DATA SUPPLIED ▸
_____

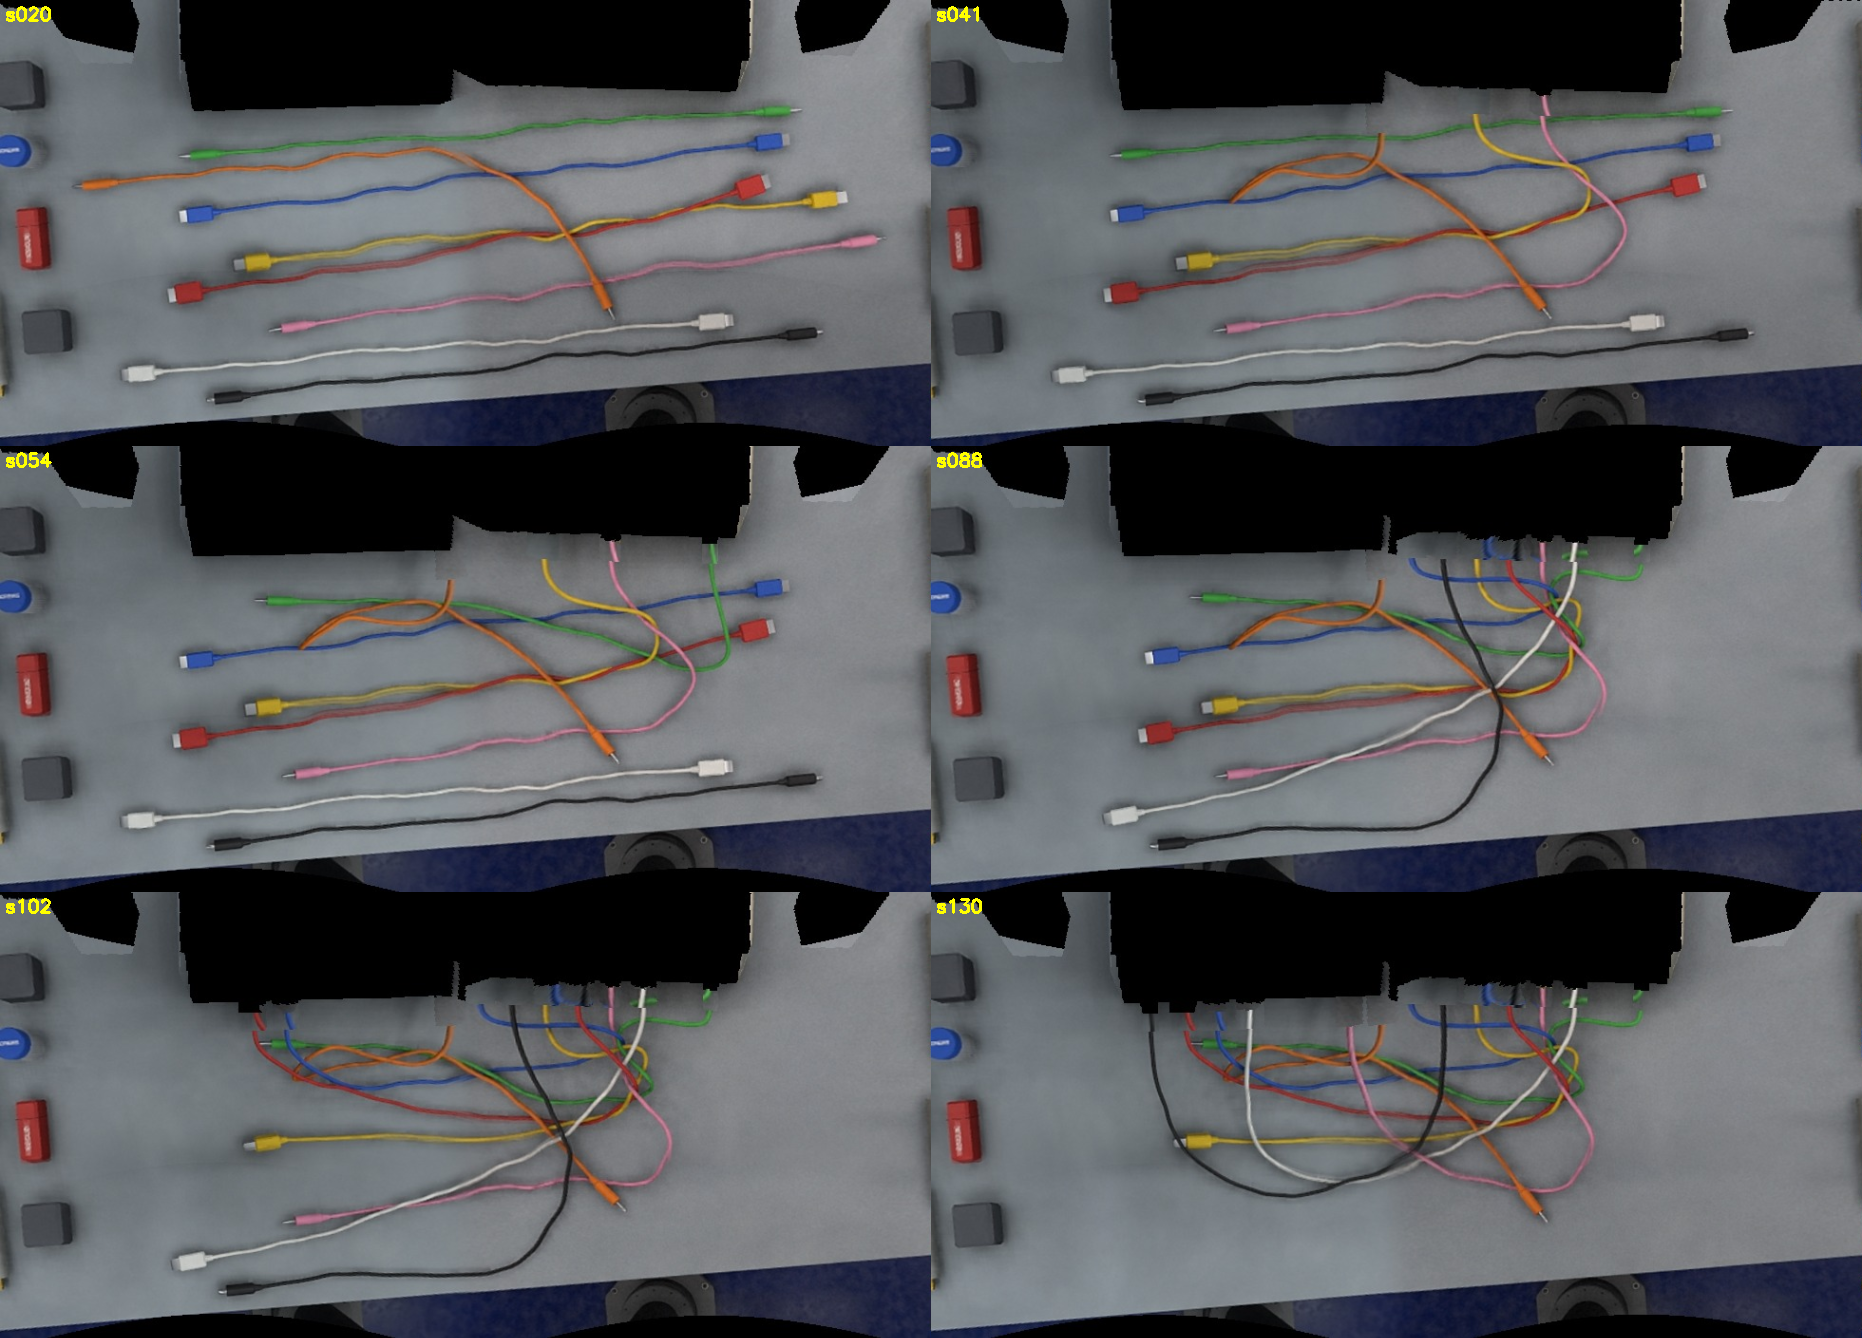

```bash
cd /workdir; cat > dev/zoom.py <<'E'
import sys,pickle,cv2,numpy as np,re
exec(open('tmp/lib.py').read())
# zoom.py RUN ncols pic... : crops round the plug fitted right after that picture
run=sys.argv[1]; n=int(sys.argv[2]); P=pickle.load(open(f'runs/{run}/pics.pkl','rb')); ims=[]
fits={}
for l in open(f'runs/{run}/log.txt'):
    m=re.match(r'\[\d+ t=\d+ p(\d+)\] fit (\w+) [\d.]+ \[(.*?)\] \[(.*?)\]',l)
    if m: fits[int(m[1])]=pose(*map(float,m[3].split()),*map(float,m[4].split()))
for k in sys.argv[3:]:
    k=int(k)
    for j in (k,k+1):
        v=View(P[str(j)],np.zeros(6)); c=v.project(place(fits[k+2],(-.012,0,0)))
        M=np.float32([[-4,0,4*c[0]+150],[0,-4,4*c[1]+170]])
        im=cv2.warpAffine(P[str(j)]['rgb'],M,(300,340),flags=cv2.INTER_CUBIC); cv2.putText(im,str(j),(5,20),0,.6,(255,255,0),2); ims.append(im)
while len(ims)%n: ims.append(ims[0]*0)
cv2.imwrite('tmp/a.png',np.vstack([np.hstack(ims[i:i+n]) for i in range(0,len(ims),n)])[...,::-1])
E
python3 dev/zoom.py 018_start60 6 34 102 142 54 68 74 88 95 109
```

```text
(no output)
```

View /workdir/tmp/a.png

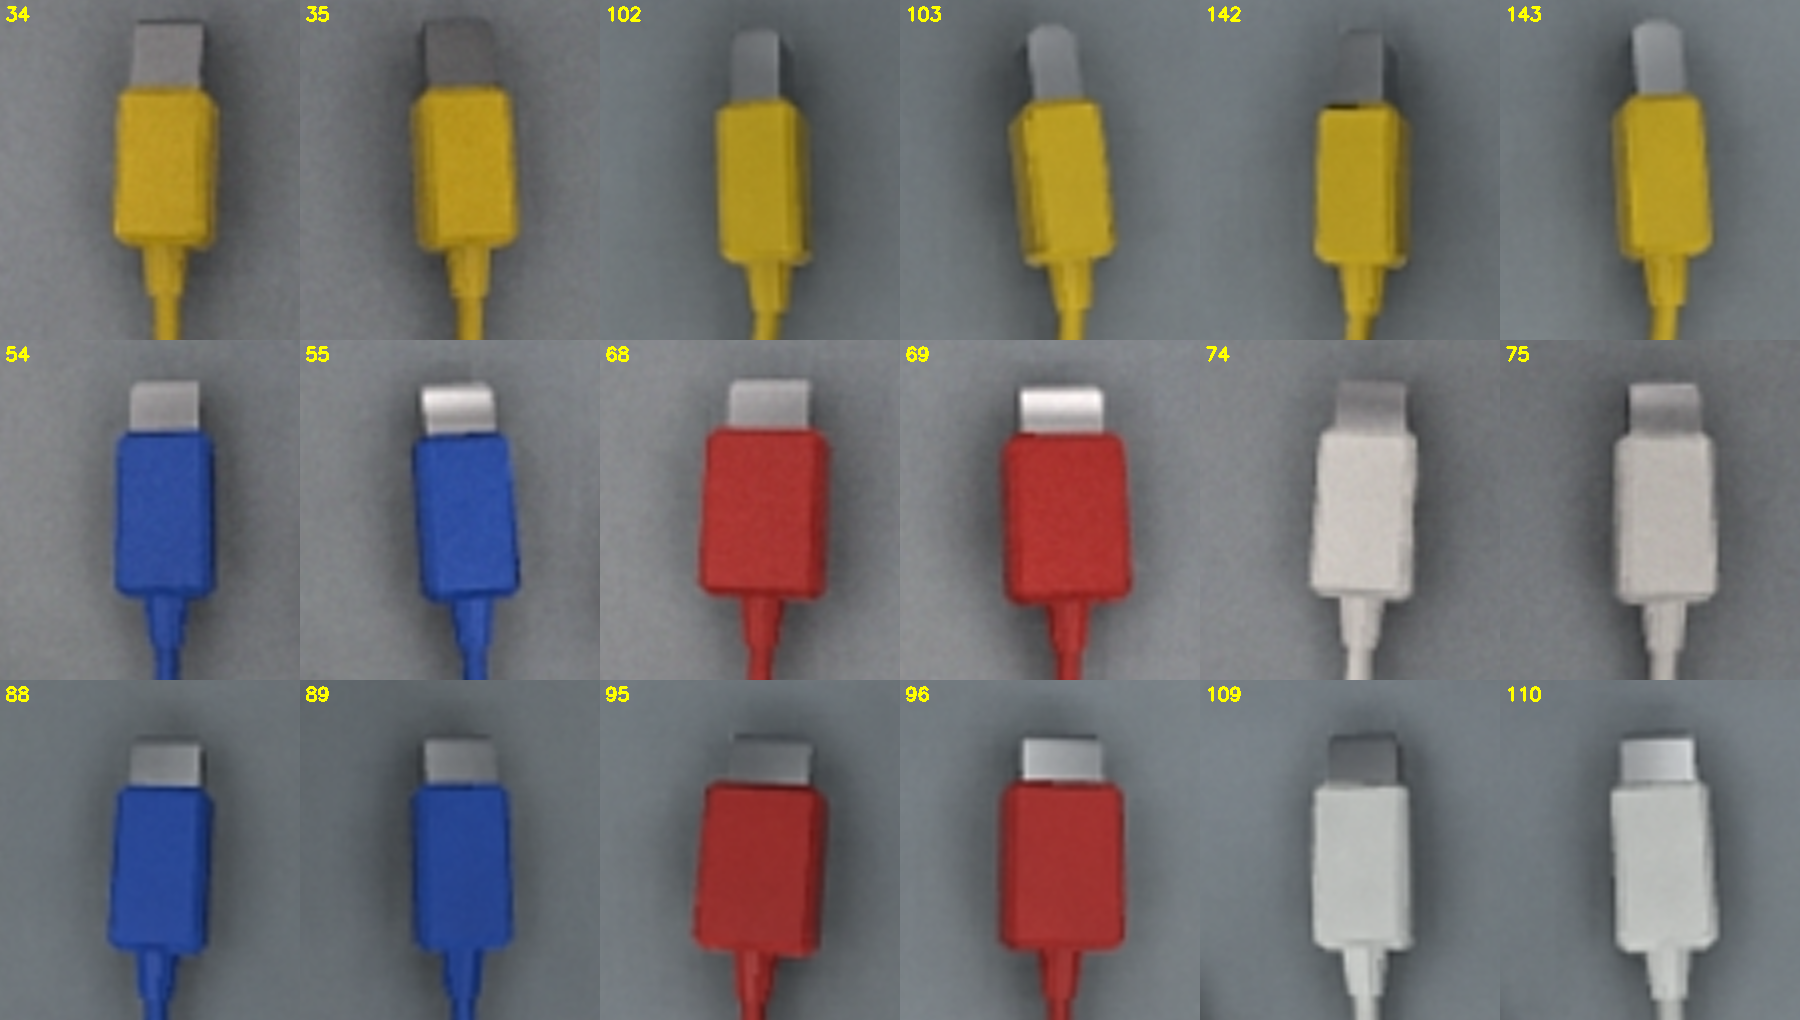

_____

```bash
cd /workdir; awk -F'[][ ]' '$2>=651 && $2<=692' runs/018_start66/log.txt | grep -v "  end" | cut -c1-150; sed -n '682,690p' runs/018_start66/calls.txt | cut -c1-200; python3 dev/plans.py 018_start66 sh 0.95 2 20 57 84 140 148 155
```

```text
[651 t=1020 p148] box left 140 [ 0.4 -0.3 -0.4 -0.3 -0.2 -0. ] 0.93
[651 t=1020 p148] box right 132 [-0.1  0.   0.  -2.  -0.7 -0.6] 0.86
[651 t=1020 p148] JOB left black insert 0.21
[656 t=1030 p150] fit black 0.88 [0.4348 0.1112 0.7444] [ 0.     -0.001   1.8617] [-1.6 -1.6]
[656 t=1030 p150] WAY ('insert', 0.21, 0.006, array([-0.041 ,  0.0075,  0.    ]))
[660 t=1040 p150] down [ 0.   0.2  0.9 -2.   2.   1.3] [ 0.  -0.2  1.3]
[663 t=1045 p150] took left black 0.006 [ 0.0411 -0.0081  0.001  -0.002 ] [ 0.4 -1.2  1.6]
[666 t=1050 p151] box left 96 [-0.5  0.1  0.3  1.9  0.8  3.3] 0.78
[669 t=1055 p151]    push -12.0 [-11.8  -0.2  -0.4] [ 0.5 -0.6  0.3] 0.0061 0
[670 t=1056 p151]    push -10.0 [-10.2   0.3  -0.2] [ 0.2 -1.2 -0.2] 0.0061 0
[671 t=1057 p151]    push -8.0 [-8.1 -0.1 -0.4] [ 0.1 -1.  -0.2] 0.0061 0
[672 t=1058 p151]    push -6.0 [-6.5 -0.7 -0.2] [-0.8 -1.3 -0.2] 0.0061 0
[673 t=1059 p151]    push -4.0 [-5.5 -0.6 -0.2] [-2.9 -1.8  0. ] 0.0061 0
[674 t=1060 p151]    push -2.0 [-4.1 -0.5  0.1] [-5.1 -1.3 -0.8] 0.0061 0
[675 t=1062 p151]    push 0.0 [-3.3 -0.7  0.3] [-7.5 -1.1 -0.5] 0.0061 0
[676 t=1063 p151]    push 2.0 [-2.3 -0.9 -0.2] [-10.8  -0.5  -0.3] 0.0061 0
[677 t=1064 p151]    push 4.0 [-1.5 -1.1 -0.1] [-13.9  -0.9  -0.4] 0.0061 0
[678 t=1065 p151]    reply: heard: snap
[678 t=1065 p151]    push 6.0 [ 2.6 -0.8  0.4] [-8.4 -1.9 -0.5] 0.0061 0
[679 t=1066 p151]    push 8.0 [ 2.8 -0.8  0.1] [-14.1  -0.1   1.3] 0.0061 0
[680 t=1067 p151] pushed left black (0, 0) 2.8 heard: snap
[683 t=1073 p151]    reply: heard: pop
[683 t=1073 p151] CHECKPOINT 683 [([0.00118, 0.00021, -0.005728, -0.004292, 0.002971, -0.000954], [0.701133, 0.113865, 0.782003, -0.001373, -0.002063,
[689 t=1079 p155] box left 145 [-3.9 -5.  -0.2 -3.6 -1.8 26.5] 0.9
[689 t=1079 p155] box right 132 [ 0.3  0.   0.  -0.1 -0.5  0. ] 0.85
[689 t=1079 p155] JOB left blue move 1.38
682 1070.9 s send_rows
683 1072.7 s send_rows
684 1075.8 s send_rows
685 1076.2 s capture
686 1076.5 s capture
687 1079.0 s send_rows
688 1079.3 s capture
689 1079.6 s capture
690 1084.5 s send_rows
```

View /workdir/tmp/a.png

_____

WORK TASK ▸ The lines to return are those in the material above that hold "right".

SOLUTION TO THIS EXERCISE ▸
# zoom.py RUN ncols pic... : crops round the plug fitted right after that picture
[651 t=1020 p148] box right 132 [-0.1  0.   0.  -2.  -0.7 -0.6] 0.86
[689 t=1079 p155] box right 132 [ 0.3  0.   0.  -0.1 -0.5  0. ] 0.85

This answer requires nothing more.